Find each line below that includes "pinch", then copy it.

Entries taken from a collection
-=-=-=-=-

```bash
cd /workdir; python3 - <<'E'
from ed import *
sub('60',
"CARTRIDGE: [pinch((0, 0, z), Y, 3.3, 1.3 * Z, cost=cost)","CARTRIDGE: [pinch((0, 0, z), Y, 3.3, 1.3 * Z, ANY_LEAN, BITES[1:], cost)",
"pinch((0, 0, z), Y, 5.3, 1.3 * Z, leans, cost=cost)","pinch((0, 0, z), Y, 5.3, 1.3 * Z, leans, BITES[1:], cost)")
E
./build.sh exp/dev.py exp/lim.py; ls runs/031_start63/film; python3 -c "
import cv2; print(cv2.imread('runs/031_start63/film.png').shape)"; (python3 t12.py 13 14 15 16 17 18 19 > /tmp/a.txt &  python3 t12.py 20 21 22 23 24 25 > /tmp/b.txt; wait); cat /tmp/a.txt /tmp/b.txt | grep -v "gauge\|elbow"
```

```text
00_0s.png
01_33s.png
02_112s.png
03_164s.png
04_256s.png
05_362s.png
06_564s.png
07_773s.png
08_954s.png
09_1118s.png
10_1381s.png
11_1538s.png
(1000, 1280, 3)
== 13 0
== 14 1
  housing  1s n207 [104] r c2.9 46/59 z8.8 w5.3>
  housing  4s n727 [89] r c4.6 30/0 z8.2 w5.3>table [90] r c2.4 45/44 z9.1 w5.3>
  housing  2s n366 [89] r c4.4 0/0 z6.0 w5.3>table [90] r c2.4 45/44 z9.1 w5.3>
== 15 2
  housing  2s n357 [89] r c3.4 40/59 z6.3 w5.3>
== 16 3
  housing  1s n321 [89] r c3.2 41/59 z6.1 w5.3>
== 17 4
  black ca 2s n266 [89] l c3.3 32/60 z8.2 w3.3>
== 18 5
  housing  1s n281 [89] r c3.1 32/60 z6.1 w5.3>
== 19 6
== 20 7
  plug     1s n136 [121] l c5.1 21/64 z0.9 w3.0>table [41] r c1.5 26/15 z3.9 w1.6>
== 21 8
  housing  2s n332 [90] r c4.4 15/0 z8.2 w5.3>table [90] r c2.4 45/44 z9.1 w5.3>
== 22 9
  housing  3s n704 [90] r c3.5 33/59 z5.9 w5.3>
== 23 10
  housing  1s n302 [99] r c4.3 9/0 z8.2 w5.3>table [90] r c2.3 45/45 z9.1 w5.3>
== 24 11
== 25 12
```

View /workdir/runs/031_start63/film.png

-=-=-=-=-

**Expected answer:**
"CARTRIDGE: [pinch((0, 0, z), Y, 3.3, 1.3 * Z, cost=cost)","CARTRIDGE: [pinch((0, 0, z), Y, 3.3, 1.3 * Z, ANY_LEAN, BITES[1:], cost)",
"pinch((0, 0, z), Y, 5.3, 1.3 * Z, leans, cost=cost)","pinch((0, 0, z), Y, 5.3, 1.3 * Z, leans, BITES[1:], cost)")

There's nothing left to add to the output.